I forgot to add that I had a Masters in Game Development and Computer Graphics, which definitely helped, but I still learned most of my gamedev skills by regularly attending gamejams and working on my own projects. I've also started working in gamedev for the past year, and I wouldn't say that it teaches you much, since you are missing out on 80% of actuall development and only crunch JIRA tickets and bugfixes, as a junior that is, without being exposed to the more important parts or other skills. Assuming you join a larger studio with game in progress, in an indie studio with team of 10 people, you'll probably have a lot more responsibilities and impact on other stages of the game's development.

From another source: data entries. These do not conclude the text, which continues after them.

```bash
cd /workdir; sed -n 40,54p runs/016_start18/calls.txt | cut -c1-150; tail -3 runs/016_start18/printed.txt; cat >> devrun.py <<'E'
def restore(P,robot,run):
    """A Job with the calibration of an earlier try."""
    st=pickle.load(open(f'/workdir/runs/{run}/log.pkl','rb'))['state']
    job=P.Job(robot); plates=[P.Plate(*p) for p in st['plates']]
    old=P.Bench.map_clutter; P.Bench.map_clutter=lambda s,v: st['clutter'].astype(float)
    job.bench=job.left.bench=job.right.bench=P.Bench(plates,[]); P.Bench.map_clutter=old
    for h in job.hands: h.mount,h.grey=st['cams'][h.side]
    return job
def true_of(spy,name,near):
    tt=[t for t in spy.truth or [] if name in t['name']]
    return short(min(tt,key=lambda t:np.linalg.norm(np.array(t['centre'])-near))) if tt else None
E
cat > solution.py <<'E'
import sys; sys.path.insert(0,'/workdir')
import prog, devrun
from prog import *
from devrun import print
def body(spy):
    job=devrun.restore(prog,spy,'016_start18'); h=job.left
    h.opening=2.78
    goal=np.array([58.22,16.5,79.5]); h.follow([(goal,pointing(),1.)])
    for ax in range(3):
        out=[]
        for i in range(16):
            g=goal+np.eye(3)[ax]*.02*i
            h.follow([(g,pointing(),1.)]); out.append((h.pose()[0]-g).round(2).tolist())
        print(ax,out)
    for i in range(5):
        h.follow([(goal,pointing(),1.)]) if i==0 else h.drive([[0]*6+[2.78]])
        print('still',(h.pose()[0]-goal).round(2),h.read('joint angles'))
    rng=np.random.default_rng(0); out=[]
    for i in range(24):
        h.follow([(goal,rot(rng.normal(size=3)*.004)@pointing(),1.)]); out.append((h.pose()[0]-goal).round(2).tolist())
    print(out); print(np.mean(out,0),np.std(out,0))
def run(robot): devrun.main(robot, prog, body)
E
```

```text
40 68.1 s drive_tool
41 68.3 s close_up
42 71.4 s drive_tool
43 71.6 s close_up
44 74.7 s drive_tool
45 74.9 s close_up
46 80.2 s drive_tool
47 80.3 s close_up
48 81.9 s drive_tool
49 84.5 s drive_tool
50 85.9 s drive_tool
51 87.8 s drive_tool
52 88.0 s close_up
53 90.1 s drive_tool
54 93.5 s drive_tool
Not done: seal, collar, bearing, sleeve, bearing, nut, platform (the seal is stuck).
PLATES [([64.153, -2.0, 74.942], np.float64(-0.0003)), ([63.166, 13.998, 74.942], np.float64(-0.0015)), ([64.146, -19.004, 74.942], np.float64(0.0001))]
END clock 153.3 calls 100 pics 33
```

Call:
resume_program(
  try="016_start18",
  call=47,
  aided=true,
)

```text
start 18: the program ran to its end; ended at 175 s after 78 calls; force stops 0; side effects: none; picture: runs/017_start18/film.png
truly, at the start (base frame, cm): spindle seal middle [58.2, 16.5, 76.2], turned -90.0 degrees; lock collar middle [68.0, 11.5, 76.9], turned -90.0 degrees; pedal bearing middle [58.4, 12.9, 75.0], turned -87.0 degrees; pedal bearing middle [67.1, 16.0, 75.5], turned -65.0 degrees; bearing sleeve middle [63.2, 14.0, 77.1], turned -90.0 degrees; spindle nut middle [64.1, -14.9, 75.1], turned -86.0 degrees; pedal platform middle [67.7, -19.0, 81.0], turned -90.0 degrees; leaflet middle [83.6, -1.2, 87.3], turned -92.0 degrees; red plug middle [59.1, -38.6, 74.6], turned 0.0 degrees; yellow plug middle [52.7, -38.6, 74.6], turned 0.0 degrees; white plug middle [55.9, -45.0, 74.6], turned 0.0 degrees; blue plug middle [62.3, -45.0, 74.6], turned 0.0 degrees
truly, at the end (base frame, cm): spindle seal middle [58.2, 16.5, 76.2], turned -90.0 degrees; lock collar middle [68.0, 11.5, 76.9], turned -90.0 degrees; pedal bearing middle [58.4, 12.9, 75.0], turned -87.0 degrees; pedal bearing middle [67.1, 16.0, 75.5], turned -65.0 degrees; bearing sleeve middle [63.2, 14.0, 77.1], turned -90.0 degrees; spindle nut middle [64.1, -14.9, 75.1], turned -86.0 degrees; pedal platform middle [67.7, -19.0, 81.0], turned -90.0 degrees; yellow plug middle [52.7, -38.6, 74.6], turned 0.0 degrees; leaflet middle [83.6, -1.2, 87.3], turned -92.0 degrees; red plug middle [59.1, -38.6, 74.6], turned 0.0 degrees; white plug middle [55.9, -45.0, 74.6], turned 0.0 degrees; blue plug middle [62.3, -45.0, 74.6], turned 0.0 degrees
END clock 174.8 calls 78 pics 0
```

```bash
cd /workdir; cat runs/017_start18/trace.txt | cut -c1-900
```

[–] Valmond@lemmy.world 3 points 1 week ago (1 children)

Yes, a small dev team is the ticket, and even then you might be excluded from marketing and all that jazz like funding, getting edited etc.

You seems to be on track to be a game dev of sorts, and who knows, maybe you'll make your own games one day, good luck!

Forgive a question from an oldtimer, what exactly is a master in game dev and computer graphics?

Do you learn how to code and like draw, model, rig & animate? Code 3D engine stuff? Game mechanics I guess? For 5 years?

I'm curious :-)

[–] Mikina@programming.dev 3 points 1 week ago

It was only two years, and it was basically half nornal computer science classes, and half working with engines, making a game with classmates and mentors from the industry throughout the year, and learning about rendering, AI behaviors (the videogame kind, not LLMs). The graphics part was about shaders, lighting, post-processing, global illumination, renderers and math, not modeling. It was mostly technical, but we had some game desing classes.